Eisenhower and the Cold War Economy


Book Description

Throughout his two-term presidency, Dwight D. Eisenhower faced the challenge of managing a period of peacetime prosperity after more than two decades of depression, war, and postwar inflation. The essential issue he addressed was how the country would pay for the deepening Cold War and the extent to which such unprecedented peacetime commitments would affect the United States economy and its institutions. William M. McClenahan, Jr., and William H. Becker explain how Eisenhower’s beliefs and his experiences as a military bureaucrat and wartime and postwar commander shaped his economic policies. They explore the macro- and microeconomic policies his administration employed to finance the Cold War while adapting Republican ideas and Eisenhower's economic principles to new domestic and foreign policy environments.
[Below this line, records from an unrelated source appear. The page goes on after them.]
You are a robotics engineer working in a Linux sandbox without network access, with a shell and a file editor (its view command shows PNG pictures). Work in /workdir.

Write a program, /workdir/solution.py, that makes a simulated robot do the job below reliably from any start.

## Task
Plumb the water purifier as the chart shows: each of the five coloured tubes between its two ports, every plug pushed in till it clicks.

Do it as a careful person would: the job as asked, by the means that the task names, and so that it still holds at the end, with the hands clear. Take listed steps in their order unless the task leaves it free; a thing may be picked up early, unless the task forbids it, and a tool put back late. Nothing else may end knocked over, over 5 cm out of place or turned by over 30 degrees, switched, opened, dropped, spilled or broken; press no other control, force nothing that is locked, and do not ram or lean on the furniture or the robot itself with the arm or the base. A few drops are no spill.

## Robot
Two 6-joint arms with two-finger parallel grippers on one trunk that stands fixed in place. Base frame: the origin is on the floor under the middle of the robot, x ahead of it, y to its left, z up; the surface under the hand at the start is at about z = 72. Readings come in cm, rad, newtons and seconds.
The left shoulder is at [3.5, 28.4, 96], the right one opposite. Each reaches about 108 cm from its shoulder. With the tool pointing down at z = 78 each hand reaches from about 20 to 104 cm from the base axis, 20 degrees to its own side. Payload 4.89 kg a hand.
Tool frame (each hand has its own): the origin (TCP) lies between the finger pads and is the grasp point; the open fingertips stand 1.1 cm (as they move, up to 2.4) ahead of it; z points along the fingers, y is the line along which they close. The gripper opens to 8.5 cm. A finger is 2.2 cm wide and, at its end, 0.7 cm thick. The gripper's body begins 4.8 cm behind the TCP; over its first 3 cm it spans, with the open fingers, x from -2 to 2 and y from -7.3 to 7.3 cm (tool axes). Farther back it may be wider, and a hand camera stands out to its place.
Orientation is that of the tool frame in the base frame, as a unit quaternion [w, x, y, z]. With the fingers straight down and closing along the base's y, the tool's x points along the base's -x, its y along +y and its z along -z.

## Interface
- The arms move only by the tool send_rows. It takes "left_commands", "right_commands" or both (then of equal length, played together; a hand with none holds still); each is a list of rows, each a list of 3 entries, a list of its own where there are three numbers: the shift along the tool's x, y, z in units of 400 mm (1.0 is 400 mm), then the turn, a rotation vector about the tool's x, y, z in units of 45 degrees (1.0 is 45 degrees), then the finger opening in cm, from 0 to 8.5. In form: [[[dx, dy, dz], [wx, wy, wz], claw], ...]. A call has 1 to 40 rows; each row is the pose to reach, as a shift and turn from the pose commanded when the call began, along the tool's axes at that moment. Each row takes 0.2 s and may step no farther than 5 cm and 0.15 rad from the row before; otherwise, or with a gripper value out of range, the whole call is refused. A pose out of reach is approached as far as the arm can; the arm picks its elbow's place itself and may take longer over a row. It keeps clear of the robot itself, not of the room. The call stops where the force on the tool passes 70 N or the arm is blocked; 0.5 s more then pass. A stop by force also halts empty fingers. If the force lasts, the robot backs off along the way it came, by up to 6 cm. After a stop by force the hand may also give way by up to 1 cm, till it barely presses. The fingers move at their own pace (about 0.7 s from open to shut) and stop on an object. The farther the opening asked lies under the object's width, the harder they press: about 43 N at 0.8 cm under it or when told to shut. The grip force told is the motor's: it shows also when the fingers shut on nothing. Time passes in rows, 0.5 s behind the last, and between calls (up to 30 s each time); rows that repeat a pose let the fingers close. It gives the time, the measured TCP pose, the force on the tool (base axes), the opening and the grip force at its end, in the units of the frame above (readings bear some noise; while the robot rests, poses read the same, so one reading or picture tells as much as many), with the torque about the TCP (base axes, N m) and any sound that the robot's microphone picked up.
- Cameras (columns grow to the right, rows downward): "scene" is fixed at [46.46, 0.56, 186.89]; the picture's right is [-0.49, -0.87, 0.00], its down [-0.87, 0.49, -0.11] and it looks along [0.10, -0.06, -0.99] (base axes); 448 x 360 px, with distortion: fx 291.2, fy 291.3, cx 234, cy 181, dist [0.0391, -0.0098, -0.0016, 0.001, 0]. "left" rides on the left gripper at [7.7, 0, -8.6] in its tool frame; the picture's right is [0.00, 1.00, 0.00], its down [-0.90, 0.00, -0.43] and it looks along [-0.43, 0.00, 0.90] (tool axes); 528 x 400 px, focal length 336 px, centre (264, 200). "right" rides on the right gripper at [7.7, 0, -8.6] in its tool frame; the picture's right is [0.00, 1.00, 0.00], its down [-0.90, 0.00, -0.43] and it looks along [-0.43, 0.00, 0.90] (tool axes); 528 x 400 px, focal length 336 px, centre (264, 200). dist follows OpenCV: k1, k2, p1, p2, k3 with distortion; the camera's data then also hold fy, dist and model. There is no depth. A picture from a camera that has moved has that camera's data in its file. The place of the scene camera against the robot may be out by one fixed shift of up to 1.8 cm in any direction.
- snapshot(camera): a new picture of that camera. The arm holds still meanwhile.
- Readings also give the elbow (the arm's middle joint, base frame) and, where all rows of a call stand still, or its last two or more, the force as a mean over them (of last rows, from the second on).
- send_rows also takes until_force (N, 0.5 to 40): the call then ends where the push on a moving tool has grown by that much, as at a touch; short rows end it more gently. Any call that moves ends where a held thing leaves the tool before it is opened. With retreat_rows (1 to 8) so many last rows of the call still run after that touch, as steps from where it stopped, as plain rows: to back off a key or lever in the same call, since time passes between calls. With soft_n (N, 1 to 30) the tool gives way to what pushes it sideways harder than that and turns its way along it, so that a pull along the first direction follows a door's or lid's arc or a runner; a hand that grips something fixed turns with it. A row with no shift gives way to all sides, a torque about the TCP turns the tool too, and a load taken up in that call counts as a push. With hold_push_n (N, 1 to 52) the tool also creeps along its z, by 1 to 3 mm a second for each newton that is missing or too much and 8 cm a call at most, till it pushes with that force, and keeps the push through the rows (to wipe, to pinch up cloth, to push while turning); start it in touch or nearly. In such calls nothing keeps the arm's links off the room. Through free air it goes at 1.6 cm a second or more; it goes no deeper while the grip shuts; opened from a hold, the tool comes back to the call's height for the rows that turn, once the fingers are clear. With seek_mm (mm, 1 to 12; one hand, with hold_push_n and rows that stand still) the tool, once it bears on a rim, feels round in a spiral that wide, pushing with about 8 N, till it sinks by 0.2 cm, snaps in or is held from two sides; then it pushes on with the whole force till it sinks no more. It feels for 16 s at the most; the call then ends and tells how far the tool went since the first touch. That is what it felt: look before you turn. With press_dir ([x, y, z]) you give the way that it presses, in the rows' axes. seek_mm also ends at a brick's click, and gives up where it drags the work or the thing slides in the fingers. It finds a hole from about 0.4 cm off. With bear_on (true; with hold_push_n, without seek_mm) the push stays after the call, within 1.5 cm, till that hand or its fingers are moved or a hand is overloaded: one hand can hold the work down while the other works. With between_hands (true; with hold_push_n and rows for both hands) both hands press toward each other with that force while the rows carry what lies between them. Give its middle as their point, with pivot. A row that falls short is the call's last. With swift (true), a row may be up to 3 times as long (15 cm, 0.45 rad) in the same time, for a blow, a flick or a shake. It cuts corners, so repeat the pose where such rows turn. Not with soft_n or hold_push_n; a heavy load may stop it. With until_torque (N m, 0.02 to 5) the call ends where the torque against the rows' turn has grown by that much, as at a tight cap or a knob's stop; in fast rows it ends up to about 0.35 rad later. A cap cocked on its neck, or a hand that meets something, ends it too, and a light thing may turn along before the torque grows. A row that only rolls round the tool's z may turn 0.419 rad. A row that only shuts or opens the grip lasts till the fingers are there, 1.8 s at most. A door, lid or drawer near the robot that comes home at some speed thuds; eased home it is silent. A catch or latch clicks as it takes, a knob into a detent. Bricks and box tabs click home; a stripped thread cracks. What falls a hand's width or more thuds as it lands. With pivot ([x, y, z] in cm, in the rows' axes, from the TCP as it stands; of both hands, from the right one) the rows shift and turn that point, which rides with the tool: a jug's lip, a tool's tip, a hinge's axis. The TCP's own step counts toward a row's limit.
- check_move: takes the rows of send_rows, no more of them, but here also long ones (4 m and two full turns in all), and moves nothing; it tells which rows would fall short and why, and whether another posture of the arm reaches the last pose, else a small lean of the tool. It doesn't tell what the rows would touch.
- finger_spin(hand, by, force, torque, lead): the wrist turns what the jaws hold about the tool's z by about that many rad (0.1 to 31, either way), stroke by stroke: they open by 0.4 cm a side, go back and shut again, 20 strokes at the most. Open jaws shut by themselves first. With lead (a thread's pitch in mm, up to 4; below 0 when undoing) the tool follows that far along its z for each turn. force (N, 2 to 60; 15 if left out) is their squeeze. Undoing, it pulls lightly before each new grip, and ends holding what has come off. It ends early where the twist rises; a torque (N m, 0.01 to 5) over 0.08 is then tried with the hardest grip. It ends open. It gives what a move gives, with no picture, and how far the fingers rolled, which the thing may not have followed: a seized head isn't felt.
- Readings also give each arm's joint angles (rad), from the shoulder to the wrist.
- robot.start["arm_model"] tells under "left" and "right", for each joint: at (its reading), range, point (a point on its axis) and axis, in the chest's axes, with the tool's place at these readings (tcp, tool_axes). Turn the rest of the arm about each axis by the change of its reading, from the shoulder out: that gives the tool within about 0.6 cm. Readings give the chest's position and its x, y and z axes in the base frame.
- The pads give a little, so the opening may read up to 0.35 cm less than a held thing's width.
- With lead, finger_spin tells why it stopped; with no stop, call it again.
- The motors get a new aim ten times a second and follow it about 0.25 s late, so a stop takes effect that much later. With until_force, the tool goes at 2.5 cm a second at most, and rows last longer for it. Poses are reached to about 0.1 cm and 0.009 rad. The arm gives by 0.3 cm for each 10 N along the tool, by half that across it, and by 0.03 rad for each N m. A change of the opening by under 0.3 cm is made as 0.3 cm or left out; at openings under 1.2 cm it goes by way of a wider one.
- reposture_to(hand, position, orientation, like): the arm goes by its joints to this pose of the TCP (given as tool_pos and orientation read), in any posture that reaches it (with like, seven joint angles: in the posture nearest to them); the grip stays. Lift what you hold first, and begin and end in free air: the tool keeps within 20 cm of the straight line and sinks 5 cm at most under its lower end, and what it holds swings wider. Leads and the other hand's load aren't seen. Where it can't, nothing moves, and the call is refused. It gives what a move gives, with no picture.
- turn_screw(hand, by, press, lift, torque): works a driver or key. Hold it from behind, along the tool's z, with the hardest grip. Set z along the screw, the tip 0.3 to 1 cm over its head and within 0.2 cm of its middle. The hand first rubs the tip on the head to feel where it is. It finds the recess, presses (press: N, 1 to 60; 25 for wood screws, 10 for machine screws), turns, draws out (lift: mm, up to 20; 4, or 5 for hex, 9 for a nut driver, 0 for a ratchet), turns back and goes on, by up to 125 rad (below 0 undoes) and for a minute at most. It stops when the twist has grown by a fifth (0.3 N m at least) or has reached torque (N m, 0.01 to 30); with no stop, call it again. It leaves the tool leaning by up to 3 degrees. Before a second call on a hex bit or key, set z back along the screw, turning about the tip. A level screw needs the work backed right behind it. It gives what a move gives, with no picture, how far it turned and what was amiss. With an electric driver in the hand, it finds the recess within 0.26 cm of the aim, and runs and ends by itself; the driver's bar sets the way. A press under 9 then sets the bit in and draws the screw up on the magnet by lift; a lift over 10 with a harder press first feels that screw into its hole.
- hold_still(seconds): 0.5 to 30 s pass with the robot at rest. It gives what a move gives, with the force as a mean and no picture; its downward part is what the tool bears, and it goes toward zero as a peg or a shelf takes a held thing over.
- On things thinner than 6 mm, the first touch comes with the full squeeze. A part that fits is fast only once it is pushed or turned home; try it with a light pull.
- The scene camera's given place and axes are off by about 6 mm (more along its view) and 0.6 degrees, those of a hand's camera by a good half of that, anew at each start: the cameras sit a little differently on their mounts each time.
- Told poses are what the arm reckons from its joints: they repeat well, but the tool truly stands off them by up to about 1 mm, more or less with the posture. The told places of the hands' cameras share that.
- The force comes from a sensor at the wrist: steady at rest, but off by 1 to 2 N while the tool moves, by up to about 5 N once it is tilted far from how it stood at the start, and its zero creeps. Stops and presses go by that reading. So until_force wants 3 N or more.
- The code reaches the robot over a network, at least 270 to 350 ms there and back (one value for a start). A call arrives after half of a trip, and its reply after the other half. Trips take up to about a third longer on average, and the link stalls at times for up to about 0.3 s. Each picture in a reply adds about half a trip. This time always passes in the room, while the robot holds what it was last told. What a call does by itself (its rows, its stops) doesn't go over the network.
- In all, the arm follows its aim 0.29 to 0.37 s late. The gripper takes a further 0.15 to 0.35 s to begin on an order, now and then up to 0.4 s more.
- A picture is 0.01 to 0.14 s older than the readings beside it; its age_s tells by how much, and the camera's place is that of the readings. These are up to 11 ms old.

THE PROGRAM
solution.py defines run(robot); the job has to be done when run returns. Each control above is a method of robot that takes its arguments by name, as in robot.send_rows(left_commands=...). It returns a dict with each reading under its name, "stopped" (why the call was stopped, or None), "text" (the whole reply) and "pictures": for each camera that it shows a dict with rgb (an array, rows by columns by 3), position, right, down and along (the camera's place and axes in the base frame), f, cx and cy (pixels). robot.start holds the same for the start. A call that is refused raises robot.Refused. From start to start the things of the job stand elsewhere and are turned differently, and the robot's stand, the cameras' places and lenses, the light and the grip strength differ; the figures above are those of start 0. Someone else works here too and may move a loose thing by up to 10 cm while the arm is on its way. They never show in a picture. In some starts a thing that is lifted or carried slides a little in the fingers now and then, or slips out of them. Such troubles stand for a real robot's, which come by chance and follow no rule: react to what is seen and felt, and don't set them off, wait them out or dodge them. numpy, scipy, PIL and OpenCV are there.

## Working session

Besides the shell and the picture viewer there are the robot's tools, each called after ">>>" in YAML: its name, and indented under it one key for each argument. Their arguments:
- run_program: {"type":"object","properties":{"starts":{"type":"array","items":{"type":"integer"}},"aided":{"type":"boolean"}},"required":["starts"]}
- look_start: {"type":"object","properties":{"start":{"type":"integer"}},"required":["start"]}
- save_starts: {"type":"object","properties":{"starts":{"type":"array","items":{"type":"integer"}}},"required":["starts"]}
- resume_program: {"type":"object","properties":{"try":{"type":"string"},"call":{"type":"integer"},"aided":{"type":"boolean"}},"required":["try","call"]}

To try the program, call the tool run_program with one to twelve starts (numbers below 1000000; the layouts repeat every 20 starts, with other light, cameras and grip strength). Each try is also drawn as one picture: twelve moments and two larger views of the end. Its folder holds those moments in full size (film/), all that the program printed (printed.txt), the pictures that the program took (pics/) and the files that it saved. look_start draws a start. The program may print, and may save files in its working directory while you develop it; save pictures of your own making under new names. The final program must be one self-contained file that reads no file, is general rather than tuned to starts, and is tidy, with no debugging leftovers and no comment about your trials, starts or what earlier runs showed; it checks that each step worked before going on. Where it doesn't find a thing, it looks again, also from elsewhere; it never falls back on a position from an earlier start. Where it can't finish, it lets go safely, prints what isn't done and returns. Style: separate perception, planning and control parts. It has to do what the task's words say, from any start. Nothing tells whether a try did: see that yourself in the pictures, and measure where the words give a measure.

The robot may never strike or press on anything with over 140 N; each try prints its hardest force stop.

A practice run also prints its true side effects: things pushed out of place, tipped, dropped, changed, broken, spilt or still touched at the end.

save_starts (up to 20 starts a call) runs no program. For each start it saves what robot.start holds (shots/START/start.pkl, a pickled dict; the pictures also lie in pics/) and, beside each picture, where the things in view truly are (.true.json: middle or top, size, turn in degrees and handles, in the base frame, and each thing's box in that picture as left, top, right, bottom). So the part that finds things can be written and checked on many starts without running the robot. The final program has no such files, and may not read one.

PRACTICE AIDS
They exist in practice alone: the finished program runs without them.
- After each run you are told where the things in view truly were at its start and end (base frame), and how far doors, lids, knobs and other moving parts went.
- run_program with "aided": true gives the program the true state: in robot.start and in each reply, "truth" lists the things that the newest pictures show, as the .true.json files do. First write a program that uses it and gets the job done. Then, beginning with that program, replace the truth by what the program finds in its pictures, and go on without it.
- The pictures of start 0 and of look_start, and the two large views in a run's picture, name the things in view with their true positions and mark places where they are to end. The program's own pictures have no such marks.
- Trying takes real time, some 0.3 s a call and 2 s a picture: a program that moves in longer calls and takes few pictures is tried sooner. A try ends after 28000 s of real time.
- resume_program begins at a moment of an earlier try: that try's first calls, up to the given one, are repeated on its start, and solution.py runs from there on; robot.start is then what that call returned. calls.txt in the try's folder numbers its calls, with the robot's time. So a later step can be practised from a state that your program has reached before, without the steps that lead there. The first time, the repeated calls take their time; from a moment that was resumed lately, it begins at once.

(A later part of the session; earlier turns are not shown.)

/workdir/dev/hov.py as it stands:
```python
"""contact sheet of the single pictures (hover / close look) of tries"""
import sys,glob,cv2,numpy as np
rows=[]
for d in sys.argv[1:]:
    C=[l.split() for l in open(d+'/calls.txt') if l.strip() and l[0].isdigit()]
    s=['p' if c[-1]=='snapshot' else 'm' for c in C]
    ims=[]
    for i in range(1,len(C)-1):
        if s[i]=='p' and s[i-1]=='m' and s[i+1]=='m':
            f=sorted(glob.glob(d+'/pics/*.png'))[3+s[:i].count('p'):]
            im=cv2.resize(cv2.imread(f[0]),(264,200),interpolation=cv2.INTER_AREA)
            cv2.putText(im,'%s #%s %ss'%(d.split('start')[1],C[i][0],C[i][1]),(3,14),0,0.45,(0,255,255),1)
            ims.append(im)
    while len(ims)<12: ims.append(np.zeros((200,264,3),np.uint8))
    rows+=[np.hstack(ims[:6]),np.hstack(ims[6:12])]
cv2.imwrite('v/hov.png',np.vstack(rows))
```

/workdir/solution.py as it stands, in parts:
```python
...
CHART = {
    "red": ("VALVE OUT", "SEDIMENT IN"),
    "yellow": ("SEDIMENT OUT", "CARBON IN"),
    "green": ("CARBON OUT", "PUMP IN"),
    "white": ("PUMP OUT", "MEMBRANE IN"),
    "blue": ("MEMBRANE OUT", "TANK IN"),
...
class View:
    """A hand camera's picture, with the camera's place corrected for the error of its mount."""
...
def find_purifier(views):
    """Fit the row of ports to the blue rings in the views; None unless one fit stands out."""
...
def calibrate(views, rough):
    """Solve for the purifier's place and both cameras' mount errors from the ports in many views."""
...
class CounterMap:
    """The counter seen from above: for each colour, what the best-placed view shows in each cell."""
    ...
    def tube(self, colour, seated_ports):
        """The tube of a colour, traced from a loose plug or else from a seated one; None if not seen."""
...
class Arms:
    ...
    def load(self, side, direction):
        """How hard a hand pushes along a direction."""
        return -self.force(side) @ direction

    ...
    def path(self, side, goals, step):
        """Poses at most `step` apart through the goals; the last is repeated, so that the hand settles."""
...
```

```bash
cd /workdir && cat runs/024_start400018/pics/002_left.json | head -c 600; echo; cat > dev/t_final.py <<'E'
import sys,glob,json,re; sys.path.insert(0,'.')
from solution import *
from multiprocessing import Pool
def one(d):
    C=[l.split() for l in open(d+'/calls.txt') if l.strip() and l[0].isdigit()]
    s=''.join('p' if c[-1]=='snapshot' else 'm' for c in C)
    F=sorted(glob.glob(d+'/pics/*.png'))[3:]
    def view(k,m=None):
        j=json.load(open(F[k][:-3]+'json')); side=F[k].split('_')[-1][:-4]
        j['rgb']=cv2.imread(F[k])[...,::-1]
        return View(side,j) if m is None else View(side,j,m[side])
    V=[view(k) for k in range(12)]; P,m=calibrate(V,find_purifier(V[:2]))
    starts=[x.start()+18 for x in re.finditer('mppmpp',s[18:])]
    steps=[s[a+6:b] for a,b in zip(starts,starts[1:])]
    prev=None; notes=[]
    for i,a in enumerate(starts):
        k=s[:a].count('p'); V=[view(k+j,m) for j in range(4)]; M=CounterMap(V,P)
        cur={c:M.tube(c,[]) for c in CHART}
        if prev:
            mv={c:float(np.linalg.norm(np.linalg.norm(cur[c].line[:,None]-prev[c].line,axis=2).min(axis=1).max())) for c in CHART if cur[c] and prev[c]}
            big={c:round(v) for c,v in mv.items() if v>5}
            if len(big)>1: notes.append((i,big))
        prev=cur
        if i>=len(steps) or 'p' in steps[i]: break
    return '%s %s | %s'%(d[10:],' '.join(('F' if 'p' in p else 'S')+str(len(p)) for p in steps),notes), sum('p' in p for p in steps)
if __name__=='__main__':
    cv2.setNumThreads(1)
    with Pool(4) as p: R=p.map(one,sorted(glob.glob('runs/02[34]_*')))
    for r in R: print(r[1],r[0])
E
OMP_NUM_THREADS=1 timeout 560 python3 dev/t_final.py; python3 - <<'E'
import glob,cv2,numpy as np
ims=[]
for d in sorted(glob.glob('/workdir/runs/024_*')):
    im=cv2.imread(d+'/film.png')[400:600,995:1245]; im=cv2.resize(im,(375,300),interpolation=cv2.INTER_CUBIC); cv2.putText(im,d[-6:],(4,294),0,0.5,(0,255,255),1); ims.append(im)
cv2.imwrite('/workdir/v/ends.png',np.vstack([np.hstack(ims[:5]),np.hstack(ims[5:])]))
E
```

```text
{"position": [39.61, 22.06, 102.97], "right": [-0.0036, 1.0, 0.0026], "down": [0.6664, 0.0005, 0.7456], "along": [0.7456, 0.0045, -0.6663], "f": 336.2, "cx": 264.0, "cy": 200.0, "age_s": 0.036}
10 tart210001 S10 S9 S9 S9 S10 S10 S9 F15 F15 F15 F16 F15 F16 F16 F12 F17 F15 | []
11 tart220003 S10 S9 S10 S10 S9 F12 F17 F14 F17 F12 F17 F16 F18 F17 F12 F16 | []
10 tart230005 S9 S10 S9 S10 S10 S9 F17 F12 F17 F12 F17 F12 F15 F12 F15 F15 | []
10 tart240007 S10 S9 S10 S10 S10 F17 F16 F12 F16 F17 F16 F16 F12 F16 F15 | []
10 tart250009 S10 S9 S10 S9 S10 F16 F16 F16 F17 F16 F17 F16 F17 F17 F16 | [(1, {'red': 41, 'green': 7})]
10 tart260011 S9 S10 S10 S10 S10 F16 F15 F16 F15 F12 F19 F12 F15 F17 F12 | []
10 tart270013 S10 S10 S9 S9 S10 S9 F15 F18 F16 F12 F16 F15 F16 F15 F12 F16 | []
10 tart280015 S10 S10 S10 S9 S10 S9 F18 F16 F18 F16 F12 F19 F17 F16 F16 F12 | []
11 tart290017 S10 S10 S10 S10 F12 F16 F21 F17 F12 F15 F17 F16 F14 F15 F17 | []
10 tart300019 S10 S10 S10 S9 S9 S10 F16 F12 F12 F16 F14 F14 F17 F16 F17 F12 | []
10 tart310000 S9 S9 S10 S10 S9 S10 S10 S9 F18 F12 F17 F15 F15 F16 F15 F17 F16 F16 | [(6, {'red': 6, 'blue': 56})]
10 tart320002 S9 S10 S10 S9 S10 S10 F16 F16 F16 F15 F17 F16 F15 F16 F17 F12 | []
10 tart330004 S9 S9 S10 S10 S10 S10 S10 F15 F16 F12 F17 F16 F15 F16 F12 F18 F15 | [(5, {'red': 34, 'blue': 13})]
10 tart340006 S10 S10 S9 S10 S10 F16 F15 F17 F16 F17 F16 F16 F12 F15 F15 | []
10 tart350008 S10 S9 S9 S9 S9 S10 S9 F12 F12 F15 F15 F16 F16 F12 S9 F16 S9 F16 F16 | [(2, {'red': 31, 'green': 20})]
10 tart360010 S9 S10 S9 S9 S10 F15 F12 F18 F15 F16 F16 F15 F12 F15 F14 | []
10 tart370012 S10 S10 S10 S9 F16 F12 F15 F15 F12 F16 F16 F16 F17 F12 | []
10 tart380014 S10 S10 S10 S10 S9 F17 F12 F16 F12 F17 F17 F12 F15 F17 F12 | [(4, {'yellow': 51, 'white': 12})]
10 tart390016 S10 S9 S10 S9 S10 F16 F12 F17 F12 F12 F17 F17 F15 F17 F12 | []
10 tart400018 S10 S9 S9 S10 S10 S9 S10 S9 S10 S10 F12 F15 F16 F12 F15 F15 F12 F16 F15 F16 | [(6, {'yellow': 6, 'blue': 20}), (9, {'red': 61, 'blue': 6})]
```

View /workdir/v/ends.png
They also detail how Eisenhower worked with new instruments of government policy making, such as the Council of Economic Advisers and a strengthened Federal Reserve Board. In assessing his administration's policies, the authors demonstrate that, rather than focusing overwhelmingly on international political affairs at the expense of economic issues, Eisenhower’s policies aimed to preserve and enhance the performance of the American free market system, which he believed was inextricably linked to the successful prosecution of the Cold War. While some of the decisions Eisenhower made did not follow conservative doctrine as closely as many in the Republican Party wanted, this book asserts that his approach to and distrust of partisan politics led to success on many fronts and indeed maintained and buttressed the nation's domestic and international economic health. An important and original contribution, this examination of the Eisenhower administration's economic policy enriches our understanding of the history of the modern American economy, the presidency, and conservatism in the United States.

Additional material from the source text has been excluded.